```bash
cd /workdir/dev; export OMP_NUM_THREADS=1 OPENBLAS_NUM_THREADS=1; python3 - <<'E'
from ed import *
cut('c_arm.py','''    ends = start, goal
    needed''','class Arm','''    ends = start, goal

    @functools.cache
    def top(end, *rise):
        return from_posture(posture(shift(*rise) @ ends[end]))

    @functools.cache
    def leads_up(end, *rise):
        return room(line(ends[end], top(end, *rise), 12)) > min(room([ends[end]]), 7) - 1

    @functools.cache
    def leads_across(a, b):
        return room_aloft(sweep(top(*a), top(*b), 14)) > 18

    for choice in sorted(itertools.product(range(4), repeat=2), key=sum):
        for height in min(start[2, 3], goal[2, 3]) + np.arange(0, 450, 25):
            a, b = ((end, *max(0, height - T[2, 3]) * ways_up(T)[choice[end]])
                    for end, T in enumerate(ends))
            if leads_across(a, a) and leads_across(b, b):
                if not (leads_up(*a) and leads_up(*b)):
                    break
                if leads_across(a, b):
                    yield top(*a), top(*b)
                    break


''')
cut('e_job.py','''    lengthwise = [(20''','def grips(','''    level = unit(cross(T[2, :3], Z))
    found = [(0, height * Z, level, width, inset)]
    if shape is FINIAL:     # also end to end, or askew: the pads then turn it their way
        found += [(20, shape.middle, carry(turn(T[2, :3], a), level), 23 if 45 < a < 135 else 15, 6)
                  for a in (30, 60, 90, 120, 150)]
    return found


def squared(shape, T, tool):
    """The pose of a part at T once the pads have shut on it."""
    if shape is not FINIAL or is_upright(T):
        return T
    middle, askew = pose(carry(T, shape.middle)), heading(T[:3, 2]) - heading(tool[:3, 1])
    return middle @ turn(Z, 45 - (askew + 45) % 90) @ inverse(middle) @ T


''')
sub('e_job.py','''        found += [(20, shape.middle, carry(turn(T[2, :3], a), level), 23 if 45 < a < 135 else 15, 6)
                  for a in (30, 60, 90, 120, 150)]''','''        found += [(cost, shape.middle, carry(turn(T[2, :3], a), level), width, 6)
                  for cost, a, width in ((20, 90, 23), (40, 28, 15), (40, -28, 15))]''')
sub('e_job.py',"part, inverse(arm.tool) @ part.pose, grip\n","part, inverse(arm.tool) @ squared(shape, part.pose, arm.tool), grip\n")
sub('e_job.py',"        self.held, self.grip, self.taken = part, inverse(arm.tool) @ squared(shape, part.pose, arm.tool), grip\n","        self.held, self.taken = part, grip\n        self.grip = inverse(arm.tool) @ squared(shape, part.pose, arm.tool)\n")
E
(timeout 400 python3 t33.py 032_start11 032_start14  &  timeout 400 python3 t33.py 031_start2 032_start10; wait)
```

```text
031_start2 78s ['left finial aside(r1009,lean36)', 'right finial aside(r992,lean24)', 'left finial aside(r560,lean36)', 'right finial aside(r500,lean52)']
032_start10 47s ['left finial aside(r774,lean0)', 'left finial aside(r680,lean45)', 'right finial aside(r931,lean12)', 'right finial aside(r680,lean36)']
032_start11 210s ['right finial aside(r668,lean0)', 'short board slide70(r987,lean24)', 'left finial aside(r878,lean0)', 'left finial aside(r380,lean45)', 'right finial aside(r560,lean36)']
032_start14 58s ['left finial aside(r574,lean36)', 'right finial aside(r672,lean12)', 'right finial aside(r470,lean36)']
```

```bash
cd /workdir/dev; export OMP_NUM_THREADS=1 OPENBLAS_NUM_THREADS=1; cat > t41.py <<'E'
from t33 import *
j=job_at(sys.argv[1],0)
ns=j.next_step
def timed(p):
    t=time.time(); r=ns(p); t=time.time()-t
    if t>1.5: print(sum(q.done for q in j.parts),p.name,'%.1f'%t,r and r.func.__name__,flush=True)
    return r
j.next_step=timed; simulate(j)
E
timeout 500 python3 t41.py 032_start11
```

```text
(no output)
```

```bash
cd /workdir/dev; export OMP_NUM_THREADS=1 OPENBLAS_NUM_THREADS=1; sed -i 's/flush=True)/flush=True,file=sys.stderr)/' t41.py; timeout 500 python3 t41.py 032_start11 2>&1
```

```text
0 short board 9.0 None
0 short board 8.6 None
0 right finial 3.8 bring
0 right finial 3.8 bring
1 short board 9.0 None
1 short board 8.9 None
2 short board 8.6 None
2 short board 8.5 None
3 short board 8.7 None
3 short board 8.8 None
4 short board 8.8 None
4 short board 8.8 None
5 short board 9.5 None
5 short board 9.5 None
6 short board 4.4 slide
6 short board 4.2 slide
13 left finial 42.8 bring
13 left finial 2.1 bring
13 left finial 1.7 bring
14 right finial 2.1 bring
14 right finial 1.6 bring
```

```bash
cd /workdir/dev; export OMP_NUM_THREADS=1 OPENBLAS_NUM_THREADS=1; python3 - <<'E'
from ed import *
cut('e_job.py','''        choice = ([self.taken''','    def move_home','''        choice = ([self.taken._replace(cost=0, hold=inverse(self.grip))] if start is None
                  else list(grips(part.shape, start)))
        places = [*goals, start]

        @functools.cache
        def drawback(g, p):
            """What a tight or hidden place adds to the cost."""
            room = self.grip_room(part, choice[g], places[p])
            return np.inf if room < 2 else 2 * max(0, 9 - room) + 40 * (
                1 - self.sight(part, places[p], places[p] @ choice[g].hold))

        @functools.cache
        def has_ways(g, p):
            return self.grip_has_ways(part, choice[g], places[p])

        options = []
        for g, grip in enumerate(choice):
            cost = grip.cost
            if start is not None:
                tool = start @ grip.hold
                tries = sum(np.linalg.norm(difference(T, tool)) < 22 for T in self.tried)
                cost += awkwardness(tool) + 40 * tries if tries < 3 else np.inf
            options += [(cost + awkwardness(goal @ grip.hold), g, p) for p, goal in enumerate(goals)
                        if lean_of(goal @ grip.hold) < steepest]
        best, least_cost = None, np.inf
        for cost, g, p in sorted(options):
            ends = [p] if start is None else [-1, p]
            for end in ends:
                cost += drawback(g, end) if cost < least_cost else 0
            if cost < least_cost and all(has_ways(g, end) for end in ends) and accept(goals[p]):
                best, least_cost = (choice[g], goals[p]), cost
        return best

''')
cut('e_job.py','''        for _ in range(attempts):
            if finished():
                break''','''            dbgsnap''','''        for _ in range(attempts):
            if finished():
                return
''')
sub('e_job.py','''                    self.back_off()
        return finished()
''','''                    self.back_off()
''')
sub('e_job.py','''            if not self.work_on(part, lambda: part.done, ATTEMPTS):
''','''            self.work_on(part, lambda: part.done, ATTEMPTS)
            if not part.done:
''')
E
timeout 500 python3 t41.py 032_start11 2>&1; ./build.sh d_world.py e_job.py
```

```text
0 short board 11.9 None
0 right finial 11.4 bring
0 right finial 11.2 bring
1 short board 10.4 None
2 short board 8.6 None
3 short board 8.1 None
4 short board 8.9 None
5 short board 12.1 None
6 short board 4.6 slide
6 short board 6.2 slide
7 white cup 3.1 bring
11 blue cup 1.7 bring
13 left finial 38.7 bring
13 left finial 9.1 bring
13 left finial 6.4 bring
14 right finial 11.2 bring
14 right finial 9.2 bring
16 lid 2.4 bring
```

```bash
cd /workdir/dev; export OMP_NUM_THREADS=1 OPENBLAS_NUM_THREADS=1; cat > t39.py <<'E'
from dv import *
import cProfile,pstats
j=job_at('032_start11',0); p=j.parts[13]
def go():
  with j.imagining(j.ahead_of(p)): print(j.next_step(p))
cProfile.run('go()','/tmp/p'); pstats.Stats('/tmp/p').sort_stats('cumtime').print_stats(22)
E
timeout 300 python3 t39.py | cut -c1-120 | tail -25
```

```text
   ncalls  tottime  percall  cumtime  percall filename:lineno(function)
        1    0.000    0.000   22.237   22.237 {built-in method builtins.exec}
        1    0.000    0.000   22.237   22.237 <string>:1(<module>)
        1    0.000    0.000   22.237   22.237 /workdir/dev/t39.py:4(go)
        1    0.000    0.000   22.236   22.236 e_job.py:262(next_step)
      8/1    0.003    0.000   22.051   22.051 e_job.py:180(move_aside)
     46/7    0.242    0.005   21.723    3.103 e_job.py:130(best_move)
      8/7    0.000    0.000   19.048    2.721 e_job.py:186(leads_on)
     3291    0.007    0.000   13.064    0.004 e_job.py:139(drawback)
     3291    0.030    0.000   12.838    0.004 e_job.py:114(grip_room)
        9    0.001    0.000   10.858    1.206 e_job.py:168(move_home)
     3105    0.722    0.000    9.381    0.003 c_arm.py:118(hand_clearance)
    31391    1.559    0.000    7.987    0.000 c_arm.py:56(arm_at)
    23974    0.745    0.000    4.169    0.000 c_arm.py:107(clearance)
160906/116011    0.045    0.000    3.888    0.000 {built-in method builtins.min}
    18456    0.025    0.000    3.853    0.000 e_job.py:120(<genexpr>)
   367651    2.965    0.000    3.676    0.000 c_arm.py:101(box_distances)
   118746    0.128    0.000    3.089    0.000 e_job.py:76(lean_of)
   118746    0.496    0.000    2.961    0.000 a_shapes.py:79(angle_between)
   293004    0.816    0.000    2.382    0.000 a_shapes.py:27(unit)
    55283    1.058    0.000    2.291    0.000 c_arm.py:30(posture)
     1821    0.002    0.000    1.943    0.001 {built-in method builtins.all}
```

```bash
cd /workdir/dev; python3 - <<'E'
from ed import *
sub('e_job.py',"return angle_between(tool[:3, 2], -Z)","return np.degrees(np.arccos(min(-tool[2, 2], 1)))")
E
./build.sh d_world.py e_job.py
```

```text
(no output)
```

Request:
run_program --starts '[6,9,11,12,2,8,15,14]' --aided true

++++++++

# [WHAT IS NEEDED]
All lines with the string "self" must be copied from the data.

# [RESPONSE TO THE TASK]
sub('e_job.py',"        self.held, self.grip, self.taken = part, inverse(arm.tool) @ squared(shape, part.pose, arm.tool), grip\n","        self.held, self.taken = part, grip\n        self.grip = inverse(arm.tool) @ squared(shape, part.pose, arm.tool)\n")
cut('e_job.py','''        choice = ([self.taken''','    def move_home','''        choice = ([self.taken._replace(cost=0, hold=inverse(self.grip))] if start is None
            room = self.grip_room(part, choice[g], places[p])
                1 - self.sight(part, places[p], places[p] @ choice[g].hold))
            return self.grip_has_ways(part, choice[g], places[p])
                tries = sum(np.linalg.norm(difference(T, tool)) < 22 for T in self.tried)
sub('e_job.py','''                    self.back_off()
''','''                    self.back_off()
sub('e_job.py','''            if not self.work_on(part, lambda: part.done, ATTEMPTS):
''','''            self.work_on(part, lambda: part.done, ATTEMPTS)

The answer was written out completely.